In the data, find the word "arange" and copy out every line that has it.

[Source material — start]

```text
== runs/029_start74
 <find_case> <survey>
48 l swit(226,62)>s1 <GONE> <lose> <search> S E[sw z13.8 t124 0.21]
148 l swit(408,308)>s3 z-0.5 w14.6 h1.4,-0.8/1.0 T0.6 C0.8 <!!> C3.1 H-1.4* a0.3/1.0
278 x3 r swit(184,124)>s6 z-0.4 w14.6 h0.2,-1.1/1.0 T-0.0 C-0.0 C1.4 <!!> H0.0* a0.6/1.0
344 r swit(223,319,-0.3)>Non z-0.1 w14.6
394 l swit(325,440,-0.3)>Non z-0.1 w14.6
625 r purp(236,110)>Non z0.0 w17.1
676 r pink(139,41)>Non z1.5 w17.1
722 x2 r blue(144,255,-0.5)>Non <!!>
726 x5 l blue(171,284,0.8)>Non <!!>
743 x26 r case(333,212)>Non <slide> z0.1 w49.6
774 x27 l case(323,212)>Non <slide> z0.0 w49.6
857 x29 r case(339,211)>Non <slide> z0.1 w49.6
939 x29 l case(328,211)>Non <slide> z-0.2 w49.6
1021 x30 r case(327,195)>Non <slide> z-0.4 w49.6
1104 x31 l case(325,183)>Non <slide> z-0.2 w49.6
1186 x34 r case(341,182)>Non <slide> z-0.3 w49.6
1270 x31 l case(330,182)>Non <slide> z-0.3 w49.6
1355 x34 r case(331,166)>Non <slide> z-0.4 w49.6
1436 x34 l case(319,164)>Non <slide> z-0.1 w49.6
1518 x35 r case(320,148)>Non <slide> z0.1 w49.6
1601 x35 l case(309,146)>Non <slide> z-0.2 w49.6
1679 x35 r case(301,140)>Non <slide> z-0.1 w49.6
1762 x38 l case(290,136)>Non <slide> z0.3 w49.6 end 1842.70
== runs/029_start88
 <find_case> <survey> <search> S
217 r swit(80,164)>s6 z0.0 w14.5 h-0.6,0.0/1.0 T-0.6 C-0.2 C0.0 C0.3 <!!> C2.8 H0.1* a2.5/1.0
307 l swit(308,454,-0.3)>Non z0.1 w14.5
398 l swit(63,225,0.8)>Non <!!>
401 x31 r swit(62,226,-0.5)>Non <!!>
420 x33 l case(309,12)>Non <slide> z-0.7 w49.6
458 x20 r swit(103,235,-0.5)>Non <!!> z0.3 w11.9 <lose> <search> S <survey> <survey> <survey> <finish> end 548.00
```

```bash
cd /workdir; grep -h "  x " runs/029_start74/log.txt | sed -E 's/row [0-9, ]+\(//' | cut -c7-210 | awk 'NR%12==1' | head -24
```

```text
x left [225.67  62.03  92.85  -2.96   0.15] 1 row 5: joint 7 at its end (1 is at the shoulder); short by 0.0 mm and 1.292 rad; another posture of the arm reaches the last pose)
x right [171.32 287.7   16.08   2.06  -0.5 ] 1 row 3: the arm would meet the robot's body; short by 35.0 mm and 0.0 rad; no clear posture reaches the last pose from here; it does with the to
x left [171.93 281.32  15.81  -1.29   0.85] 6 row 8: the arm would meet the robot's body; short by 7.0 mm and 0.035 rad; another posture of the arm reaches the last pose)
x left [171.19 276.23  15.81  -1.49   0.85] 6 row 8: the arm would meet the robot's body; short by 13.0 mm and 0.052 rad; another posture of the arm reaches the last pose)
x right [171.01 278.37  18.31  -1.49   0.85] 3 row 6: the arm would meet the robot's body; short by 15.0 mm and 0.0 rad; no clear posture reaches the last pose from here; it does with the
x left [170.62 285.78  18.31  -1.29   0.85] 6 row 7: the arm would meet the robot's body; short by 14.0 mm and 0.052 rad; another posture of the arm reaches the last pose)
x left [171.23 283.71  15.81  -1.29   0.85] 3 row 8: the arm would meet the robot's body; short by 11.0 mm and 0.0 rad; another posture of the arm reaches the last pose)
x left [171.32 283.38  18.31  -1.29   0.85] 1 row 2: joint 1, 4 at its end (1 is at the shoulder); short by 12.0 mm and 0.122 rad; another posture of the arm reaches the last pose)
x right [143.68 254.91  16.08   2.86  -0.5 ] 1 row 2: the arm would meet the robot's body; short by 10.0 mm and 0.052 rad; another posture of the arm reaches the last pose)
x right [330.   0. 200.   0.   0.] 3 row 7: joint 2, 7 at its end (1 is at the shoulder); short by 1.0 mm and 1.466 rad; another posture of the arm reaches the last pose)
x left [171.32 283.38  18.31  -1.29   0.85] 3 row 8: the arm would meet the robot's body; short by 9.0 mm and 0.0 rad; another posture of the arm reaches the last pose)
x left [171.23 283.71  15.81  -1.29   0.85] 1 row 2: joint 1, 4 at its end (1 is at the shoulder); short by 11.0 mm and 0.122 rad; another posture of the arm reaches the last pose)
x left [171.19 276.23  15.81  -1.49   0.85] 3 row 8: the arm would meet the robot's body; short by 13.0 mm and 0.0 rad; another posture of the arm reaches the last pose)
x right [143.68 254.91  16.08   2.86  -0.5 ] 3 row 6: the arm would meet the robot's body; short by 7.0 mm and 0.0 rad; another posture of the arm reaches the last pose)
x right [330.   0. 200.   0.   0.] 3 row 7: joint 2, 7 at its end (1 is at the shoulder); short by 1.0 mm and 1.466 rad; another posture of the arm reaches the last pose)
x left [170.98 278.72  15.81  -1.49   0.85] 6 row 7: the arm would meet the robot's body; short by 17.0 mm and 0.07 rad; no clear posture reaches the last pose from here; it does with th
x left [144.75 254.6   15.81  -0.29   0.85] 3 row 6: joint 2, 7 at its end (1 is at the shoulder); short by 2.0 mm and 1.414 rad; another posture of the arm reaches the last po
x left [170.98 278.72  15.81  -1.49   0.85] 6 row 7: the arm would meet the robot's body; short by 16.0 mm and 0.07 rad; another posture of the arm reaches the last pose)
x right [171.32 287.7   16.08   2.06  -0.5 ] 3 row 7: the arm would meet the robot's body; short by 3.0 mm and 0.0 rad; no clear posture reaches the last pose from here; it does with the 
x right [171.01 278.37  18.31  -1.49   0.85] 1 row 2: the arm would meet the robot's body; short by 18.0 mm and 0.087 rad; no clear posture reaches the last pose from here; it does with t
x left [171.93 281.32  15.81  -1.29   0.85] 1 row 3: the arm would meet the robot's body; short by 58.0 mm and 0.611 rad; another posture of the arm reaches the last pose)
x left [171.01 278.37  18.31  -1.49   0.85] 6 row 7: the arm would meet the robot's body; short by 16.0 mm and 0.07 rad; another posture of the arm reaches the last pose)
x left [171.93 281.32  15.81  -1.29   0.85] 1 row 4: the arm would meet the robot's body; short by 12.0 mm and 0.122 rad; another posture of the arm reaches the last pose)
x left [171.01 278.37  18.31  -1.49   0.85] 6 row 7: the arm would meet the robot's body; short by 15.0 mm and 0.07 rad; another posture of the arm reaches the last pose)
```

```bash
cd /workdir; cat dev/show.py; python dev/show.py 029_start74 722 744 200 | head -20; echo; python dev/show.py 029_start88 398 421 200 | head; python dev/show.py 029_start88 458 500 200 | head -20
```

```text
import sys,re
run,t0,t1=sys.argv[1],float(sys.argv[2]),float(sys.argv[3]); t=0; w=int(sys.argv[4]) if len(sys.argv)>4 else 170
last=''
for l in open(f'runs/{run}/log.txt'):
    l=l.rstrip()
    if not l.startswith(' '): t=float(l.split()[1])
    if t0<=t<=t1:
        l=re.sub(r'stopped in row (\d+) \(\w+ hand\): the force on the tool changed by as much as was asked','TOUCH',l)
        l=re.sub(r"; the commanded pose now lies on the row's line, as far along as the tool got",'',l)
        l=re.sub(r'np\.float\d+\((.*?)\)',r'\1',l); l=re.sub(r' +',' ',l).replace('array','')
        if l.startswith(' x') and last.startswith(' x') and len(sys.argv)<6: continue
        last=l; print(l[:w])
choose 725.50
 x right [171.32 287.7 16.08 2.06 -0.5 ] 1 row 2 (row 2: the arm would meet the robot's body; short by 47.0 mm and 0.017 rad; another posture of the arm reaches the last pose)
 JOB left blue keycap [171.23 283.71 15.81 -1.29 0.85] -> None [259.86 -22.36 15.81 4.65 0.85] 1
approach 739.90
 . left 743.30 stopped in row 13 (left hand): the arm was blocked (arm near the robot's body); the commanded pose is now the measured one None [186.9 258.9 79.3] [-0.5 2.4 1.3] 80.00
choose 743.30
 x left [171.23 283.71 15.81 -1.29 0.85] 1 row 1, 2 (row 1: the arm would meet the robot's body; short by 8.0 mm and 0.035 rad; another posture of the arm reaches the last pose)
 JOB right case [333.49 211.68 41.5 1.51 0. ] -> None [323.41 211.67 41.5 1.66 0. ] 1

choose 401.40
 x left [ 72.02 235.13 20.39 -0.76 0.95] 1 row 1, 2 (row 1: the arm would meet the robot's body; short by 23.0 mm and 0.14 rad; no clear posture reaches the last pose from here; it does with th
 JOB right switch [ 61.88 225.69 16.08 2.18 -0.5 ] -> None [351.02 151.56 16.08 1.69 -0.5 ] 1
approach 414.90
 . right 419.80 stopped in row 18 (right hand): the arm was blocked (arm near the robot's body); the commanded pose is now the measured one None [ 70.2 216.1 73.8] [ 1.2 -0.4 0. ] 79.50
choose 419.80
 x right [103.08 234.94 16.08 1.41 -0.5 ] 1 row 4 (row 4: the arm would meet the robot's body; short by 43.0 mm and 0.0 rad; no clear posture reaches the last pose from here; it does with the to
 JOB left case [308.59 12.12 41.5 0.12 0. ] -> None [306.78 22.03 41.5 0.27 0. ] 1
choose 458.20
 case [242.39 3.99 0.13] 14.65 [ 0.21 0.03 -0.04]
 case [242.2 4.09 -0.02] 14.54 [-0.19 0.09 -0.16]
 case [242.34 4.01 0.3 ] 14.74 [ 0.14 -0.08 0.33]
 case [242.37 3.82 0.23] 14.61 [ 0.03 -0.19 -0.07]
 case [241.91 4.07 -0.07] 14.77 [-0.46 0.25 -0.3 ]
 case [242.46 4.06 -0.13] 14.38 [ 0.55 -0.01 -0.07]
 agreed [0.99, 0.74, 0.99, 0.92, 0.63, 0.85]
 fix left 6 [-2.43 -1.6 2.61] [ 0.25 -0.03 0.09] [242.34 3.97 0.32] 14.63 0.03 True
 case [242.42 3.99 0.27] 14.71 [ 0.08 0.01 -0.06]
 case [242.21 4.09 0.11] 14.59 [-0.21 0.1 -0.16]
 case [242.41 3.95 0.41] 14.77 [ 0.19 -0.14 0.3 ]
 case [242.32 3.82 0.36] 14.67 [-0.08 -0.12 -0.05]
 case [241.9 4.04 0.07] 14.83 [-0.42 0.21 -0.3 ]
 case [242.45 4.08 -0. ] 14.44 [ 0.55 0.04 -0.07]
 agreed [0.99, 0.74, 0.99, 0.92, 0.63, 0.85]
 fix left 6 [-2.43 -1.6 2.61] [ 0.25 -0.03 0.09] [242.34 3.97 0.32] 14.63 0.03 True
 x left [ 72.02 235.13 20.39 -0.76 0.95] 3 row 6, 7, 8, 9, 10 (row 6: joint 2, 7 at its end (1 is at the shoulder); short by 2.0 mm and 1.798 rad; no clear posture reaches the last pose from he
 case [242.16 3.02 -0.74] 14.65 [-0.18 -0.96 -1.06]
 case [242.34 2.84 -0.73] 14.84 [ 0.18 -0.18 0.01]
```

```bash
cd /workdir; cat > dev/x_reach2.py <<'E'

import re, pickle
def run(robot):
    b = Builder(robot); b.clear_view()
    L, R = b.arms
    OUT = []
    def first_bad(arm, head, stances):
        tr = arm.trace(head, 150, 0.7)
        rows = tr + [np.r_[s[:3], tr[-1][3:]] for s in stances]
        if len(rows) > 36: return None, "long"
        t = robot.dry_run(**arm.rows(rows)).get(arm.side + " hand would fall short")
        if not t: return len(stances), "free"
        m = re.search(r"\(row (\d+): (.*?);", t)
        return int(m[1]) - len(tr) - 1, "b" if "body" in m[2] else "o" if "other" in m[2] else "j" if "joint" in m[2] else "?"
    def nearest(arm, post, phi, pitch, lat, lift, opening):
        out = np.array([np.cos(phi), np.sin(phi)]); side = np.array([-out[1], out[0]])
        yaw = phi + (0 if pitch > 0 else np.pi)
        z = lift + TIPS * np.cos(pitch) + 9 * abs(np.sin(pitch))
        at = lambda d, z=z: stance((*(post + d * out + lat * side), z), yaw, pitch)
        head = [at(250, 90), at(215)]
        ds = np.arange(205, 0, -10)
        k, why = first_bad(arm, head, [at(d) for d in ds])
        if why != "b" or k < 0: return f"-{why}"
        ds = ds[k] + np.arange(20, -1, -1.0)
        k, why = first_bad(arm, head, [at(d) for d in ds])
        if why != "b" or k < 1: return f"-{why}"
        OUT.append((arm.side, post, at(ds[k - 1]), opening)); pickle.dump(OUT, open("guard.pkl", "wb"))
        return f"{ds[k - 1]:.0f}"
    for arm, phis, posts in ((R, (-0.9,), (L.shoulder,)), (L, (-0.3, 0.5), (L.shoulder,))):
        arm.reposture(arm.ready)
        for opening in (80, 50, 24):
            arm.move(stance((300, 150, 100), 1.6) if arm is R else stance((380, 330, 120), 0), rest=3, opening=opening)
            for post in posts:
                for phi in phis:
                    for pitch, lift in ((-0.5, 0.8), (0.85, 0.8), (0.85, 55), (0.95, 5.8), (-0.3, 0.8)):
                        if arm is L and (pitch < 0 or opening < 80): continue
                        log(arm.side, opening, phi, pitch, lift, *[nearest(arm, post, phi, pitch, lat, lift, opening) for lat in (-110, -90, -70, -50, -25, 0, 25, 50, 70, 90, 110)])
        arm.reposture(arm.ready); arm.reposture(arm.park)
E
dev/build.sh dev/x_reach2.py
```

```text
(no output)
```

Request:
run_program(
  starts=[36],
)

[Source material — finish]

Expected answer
        ds = np.arange(205, 0, -10)
        ds = ds[k] + np.arange(20, -1, -1.0)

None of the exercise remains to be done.